Weather and background music
If you want to change the lighting outside you probably want to do that by changing the weather. In the Environment folder of the Meta layer you can find the different possible kinds of weather in the editor. They are classified by the level of the original campaign that they're in. Just try a few and you will see the result immediately. You might have noticed this before when you were constructing multiple floors, but if you place something on the floor above another one, it will cast a shadow. This means you should place some floor tiles directly above your highest points of your map if they are supposed to be inside. Otherwise the lighting of the weather will be visible indoors, which looks weird. One of the consequences of choosing a type of weather is that the background music will change. Every Environment tile has it's own weather and own background music, which are both connected to the original campaign. You can't hear the music in the editor, so you have to try this or take a look at the original campaign levels.
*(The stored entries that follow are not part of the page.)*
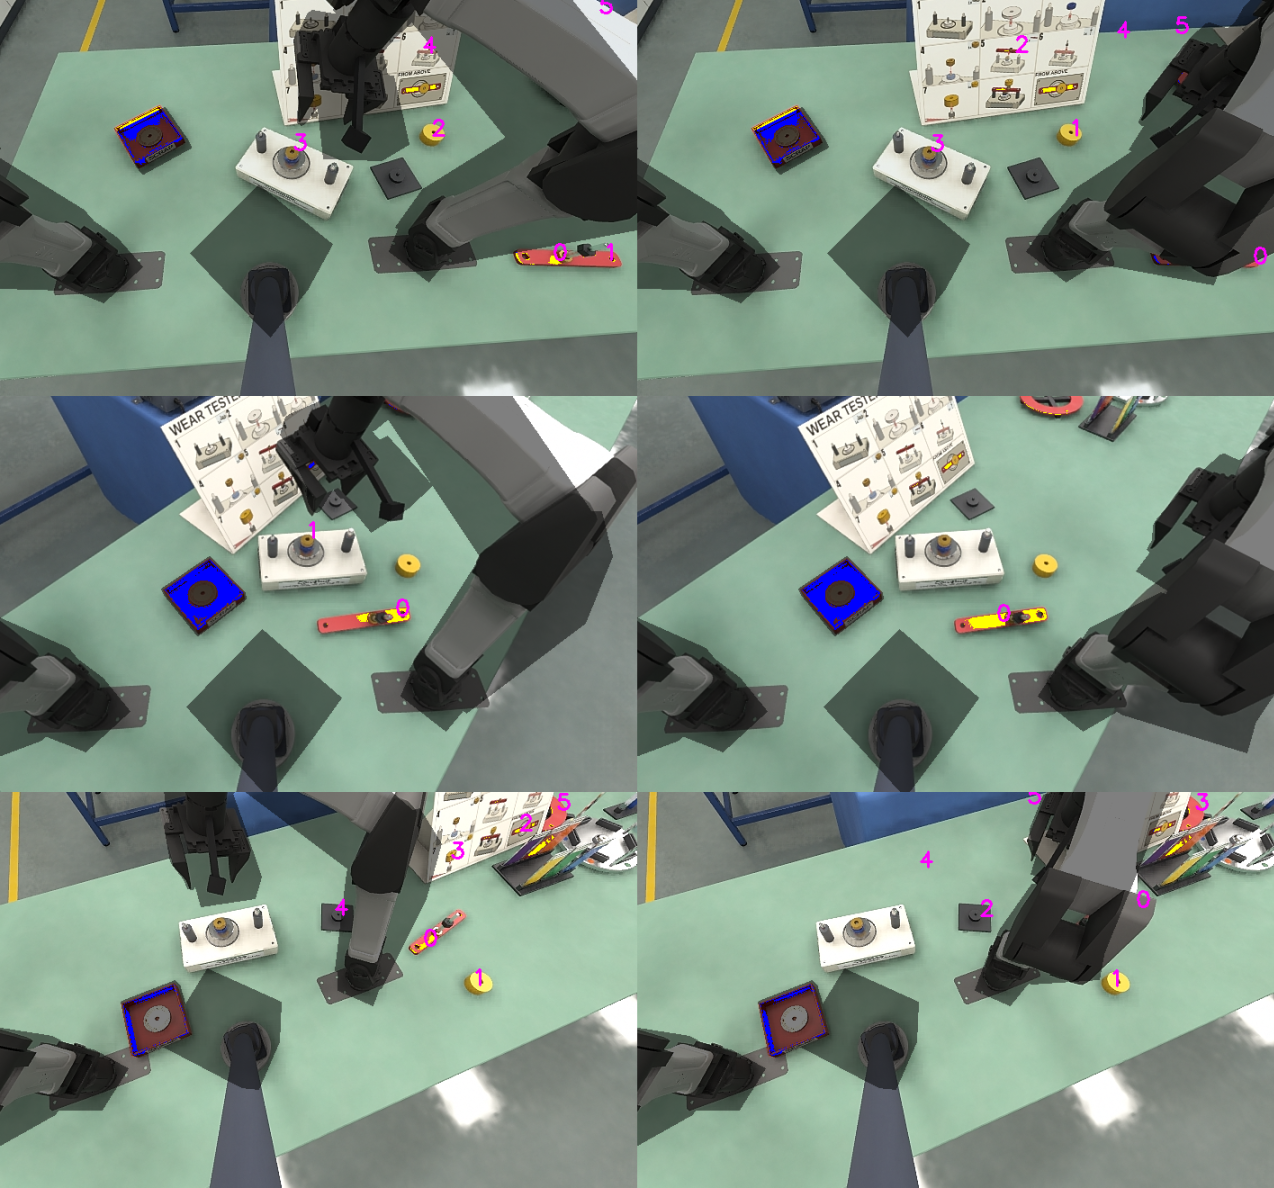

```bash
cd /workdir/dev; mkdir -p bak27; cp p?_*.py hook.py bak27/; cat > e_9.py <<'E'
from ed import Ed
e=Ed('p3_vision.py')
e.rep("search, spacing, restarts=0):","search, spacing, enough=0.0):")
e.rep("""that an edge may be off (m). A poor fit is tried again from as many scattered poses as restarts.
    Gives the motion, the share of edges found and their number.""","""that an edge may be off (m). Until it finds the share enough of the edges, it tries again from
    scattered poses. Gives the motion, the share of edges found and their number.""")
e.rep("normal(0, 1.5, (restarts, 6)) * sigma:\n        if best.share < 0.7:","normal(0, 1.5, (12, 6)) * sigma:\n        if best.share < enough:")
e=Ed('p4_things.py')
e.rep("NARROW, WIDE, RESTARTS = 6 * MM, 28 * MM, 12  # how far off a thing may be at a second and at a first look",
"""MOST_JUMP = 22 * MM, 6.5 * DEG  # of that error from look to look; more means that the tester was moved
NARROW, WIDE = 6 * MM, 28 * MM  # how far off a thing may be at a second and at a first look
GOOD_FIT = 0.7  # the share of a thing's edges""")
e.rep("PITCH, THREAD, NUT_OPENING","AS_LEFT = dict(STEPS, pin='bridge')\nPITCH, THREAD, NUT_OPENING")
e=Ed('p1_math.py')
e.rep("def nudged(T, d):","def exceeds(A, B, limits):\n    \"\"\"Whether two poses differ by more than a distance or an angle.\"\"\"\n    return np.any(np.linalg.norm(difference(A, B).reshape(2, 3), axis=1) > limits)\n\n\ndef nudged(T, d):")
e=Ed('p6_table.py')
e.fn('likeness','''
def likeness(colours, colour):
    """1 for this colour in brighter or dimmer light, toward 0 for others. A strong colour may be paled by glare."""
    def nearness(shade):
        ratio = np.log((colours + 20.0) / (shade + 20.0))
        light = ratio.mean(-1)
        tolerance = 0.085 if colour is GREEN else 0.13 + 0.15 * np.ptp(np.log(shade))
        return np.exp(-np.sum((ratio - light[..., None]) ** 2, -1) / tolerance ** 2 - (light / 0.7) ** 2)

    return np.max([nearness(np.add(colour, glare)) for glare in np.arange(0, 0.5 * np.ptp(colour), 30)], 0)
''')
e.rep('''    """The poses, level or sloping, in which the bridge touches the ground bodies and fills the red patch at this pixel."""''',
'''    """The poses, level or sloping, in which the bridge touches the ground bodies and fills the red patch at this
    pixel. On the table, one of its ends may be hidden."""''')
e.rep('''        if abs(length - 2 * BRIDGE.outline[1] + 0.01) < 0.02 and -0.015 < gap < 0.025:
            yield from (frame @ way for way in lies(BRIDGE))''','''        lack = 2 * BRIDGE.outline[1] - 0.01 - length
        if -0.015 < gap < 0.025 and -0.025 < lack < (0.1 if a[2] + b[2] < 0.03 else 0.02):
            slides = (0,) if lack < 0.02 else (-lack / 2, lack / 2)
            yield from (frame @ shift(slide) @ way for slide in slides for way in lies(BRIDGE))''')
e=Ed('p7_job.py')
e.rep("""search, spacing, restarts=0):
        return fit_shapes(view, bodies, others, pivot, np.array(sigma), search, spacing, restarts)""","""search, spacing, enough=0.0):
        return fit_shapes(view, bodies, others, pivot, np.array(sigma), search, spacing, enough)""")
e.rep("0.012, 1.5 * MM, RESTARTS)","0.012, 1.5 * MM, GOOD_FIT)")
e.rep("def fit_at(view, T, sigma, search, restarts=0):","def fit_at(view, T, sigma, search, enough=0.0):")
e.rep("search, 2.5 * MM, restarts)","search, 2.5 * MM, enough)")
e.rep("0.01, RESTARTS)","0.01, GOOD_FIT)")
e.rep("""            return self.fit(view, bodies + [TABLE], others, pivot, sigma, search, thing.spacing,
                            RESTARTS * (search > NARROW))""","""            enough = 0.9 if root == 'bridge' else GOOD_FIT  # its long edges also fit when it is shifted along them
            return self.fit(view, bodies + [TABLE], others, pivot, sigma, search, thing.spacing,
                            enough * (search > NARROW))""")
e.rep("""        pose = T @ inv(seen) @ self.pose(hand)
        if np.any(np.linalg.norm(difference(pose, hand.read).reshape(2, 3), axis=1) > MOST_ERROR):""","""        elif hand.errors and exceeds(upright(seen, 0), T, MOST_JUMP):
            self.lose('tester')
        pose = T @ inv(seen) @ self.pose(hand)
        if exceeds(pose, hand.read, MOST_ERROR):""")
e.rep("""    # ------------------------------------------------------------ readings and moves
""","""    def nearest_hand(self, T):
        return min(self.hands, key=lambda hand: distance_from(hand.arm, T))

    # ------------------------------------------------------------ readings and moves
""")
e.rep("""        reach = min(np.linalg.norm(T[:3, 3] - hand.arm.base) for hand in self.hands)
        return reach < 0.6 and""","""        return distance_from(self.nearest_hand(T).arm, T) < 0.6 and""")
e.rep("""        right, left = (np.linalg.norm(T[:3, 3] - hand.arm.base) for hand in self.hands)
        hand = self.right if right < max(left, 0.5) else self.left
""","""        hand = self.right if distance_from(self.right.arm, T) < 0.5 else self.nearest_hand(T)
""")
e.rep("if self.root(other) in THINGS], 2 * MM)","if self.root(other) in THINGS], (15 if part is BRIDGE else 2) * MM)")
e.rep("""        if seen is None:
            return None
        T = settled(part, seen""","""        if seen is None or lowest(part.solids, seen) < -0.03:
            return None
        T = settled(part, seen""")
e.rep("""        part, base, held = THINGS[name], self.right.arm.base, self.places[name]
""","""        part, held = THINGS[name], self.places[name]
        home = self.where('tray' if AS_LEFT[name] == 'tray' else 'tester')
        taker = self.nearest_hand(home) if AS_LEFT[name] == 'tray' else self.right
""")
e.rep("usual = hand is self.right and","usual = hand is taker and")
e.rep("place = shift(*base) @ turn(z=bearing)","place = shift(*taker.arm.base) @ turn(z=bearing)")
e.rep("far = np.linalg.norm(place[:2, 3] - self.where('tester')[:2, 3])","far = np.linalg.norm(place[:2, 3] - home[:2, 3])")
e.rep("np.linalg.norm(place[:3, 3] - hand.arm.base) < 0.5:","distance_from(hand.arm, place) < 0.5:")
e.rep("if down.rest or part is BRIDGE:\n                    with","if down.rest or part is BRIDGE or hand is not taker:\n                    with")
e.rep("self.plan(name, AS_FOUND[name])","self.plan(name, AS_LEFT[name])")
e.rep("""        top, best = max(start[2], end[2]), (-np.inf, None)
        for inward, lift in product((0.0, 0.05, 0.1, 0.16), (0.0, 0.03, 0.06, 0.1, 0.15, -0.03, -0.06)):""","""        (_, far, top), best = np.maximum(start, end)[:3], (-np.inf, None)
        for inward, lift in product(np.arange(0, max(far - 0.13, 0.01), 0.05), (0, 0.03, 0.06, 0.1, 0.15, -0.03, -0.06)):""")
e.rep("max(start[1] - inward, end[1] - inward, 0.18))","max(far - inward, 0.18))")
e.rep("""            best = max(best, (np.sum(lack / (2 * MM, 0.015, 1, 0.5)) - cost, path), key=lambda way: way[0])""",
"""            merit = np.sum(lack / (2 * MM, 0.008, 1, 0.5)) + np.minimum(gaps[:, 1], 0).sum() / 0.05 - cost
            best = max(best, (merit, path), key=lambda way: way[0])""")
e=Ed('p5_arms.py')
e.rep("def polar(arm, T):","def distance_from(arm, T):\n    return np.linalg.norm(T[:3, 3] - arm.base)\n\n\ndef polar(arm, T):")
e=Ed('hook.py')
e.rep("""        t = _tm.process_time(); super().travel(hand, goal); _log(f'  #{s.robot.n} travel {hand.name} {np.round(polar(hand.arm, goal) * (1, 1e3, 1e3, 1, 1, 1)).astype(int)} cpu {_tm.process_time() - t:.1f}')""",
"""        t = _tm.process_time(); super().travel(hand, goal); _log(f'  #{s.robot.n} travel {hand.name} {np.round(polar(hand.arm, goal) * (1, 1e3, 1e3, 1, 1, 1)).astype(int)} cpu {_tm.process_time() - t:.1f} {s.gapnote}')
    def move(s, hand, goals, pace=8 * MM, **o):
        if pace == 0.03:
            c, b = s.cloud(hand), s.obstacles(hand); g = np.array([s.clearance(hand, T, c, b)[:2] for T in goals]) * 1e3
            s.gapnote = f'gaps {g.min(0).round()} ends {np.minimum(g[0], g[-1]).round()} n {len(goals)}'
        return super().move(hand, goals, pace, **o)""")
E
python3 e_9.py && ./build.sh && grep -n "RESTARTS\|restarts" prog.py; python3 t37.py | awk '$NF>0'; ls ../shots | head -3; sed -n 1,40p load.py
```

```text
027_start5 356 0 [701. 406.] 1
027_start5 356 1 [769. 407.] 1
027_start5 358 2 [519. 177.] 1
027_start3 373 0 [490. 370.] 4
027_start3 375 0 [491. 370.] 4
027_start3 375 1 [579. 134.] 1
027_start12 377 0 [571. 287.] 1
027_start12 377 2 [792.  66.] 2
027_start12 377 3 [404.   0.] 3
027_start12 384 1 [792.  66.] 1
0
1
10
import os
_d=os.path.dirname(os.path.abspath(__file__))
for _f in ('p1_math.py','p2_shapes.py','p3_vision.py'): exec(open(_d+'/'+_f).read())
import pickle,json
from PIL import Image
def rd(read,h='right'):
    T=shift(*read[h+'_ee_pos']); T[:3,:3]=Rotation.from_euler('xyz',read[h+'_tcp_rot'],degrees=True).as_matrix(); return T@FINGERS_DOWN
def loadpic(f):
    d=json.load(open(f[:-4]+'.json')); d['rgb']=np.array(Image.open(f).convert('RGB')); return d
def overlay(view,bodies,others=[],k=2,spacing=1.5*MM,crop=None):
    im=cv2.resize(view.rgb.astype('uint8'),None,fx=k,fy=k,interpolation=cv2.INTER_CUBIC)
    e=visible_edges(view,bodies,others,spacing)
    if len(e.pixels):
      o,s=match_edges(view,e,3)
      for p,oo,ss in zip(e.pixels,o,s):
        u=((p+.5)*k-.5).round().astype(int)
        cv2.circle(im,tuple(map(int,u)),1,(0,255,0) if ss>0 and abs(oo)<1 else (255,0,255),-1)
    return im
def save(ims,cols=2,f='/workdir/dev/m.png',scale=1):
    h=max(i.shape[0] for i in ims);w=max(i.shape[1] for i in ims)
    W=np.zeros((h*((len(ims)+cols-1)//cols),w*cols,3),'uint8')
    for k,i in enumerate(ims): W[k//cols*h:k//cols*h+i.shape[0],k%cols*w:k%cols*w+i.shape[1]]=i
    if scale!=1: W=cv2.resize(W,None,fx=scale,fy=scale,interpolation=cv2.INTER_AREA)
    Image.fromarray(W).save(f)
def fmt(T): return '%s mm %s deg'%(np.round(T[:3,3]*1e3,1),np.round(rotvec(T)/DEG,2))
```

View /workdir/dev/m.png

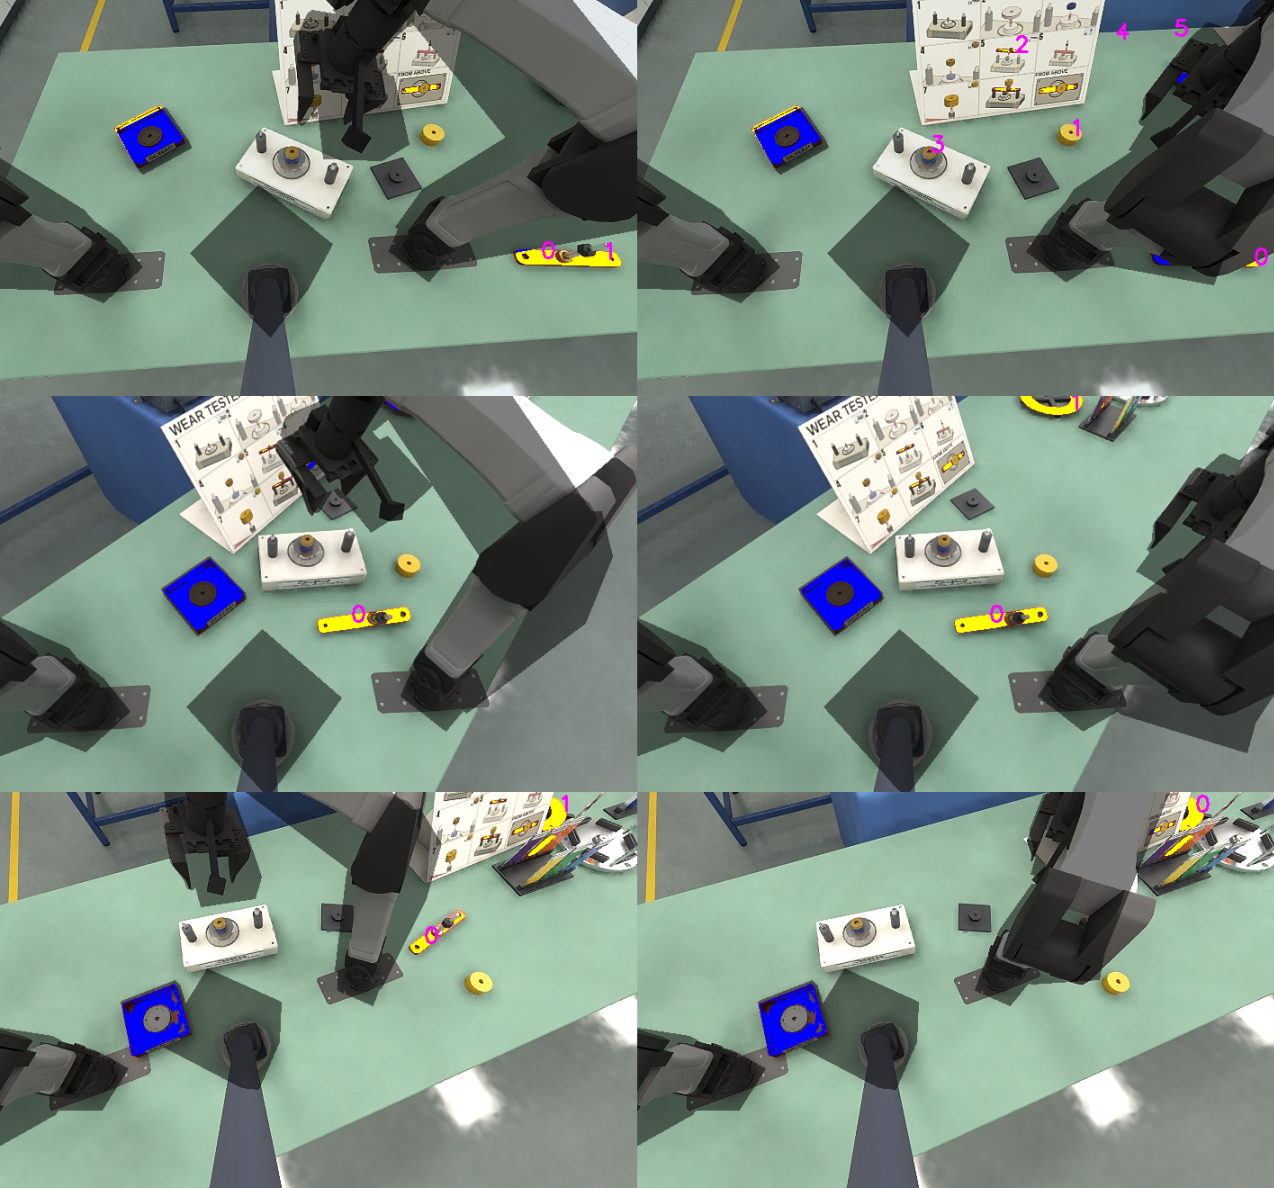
You might have noticed sometimes that there are some special sounds in monaco. For example you hear people talking, you hear music pounding, water drops in a cave and a lot more. Most of these special sounds can be found in the Ambient SFX folder in the Meta layer. You place them on the spot you want the sound to come from (so if a player gets close, he will hear that sound). Don't place the same sound multiple times close together, it will only create a lot of noise and the player won't recognize what sound it is. Sounds have a certain reach (depending on the sound) and only 5 sounds can play at the same time, so be careful. Some items make sounds of their own, this includes guards but also civs. So be careful with the Murmur tiles as the civs will also talk and sometimes that is enough.
You might have noticed that there are in-game texts from time to time in Monaco. There are two types of these: blueprint texts and hint texts. Both can be found in the Blueprint Text folder of the item folder. For a text that is only visible on the blueprint, use the first 8 tiles. Texts on blueprints are mostly used for naming the several parts of your map, such that players can coordinate a bit easier. The other 6 tiles in that folder are the DecalText tiles, they are used to give people hints in what to do. They shouldn't be used to tell a story in general as this should be done in the dialogue at the start of a level. Dialogue is explained later in this guide. In the folder Decals in the Item layer you can find things like arrows, they also are there to help the player. Note that you can type in your text directly after you place the text tile, but you are limited to a certain amount of characters. You can have different text on every floor, so you can have 8 blueprint texts per floor, which can be a total of 64 if you use them on all floors. Something you might accidentally do is placing these texts on top of other items. Remember that they are in the item layer and if you place them on top of another item (such as a vent, which I did quite often), the other item will disappear. You can use the following commands carefully: /hold_a_coincount, /hold_a_healthammo, /hold_a_objectives, /hold_lt_sneak, /move_rs_aim, /press_rt_shoot.